Blue Ridge Rocks: the microscopic view

The Alberene Dream Team spent the summer of 2011 in the field working to understand the geology of the eastern Blue Ridge.  As summer turned into the fall semester, the team compiled their data and started to analyze the buckets of rocks we’d collected during the field campaign.  In the Geology Department we cut rocks into small chips that were then glued to a glass slide, sawed once again, and finally ground down until the thickness of the rock is ~30 micrometers.  For obvious reasons these microscope slides are called thin sections.  Light typically passes through the thin sliver of rock and under the microscope the mineralogy and texture of the sample are revealed in a beautiful and colorful fashion.  What follows is a report from each member of the Dream Team on the microscopic character of some eastern Blue Ridge rocks and what can be gleaned from thin section observations.

Alex Johnson- Yes, it is very Gneiss, just don’t take it for Granite
It was a strange twist of fate that I, the youngest member of the dream team, chose a thin section of the oldest rock unit in the study region—the Blue Ridge basement complex.  The rock originally crystallized as a granite some one billion years ago.  Large feldspar phenocrysts bear witness to the rock’s igneous heritage.  But, a billion years is a long time and geologic hijinks happens—this rock is best described as a biotite-bearing granitoid gneiss.  Biotite, muscovite, epidote, and sphene form a posse of metamorphic minerals that overprint the original texture.
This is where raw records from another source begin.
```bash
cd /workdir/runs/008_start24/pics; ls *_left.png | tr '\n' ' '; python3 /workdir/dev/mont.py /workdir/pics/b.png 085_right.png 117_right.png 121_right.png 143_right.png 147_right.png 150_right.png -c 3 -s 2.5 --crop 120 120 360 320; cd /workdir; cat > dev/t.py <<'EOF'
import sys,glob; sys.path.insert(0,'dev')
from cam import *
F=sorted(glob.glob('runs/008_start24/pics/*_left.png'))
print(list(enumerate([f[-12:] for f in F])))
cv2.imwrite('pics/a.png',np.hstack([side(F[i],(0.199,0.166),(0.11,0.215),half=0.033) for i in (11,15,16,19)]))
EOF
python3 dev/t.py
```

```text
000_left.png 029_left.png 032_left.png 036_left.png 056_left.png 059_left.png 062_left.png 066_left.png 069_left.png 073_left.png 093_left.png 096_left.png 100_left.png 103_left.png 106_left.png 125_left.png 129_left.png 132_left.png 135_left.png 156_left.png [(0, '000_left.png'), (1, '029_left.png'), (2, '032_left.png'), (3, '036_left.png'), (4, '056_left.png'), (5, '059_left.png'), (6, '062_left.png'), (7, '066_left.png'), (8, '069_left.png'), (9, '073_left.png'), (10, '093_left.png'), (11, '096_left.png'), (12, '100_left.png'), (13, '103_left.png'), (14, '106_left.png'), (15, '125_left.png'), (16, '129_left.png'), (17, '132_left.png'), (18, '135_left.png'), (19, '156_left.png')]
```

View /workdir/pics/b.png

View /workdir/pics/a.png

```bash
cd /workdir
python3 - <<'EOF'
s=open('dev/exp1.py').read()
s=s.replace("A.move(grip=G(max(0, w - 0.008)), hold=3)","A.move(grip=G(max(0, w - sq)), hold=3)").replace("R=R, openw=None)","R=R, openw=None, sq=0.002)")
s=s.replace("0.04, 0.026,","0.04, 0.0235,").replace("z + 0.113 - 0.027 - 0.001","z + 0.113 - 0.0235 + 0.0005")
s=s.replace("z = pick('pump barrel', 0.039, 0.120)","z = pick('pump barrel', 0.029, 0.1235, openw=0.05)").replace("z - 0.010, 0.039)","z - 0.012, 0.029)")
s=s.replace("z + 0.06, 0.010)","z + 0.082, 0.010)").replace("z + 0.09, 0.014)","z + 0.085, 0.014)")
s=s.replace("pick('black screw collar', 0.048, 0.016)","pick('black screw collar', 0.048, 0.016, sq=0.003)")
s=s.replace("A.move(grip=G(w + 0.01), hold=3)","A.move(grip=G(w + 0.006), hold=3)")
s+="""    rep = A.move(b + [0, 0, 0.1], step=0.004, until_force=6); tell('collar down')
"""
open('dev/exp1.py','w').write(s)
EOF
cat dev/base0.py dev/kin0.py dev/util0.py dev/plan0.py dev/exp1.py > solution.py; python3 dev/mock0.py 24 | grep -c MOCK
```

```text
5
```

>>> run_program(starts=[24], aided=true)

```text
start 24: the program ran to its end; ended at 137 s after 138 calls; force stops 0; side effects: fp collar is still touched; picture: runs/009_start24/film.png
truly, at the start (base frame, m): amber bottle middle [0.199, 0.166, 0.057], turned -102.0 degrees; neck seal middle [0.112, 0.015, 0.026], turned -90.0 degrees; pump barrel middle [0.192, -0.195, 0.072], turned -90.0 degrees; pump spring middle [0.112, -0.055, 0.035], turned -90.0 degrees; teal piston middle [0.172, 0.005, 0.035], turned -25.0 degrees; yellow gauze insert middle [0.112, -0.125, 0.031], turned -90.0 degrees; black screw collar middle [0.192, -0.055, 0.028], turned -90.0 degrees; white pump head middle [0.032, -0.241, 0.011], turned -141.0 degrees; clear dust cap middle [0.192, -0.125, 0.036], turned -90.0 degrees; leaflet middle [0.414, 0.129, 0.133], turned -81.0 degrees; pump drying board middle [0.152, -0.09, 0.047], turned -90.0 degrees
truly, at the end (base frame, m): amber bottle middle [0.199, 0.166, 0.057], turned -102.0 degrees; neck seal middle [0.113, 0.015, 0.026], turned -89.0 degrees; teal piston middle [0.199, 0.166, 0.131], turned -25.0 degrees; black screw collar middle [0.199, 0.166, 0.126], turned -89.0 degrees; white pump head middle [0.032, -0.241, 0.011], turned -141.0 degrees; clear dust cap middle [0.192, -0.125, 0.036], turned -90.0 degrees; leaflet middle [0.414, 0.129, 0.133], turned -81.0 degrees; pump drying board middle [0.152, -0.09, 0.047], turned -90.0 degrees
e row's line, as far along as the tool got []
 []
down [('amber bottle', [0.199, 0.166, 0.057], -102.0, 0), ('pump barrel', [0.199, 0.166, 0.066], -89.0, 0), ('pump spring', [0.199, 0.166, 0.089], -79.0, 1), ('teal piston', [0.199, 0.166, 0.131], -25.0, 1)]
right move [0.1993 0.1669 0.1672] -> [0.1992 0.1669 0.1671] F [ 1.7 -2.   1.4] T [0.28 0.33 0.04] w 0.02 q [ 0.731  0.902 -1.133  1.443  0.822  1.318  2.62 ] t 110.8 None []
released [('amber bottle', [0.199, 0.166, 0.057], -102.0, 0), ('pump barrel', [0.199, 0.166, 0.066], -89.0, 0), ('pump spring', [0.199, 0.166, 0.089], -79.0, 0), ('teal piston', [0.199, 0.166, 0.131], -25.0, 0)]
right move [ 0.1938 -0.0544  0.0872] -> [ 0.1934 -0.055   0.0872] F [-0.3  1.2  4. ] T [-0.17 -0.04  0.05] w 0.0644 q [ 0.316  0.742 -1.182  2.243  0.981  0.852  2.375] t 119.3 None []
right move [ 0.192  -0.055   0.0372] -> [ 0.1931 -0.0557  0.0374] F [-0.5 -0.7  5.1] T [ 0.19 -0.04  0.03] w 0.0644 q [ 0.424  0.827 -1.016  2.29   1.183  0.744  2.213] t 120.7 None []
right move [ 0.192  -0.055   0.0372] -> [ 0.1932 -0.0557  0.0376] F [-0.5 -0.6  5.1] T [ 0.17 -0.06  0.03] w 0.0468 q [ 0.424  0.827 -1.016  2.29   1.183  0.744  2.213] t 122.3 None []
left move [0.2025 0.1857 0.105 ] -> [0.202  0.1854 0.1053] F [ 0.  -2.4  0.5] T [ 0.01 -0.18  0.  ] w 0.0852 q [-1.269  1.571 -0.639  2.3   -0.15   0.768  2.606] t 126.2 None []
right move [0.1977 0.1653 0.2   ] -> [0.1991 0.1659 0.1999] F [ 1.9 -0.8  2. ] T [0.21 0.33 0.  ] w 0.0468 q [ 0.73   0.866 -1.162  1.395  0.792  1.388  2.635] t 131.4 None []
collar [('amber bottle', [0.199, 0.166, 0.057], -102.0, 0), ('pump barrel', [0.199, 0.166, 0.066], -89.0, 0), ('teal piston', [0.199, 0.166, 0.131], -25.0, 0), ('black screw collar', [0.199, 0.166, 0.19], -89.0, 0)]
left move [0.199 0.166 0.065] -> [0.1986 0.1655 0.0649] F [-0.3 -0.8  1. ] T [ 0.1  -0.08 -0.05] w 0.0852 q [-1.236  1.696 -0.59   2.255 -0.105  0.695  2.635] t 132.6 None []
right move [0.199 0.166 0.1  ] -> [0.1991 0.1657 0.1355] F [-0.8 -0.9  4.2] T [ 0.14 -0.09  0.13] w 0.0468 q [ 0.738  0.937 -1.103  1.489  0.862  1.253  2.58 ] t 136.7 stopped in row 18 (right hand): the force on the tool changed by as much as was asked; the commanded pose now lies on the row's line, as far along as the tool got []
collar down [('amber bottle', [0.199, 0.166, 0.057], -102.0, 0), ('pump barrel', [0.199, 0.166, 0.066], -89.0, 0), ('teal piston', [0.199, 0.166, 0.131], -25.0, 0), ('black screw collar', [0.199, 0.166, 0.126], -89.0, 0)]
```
Quartz, an original igneous mineral, has recrystallized into strain-free aggregates with tidy and straight grain boundaries.  Alas, the poor feldspars.  To call them disturbed would be too kind, destroyed too cruel, but somewhere in between it lies. The feldspars have been saussuritized, hydrothermally altered to a fine-grained mixture of epidote, sericite, and zoisite. That’s what a billion years and a couple of orogenic events gets you.


Ybg thin section

Micrograph of biotite-bearing granitoid gneiss from the Blue Ridge basement complex. Large saussuritized feldspar in upper left. Note metamorphic minerals such as biotite (B), epidote (E), muscovite (M), quartz (Q) and sphene (S). Cross polarized light.


Andrea Jensen- Soaking up the soapstone
Ultramafic rocks are characterized by very low silica content and are dominated by dark colored minerals with plentiful iron and magnesium.  They are igneous rocks associated with magmas derived from the mantle deep within the Earth.  The Alberene quadrangle is bursting with ultramafic rocks that were originally pyroxenites dominated by the mineral pyroxene with lesser amounts of olivine and plagioclase feldspar.  These pyroxenites have since undergone low grade metamorphism and been transformed into carbonate-bearing soapstones.  The soapstone in the Alberene area is so extensive that it has long been quarried—native peoples used this soft stone for heat resistant bowls and pipes; modern uses include chemically resistant counter tops, architectural flagstone, and as a medium for sculpture.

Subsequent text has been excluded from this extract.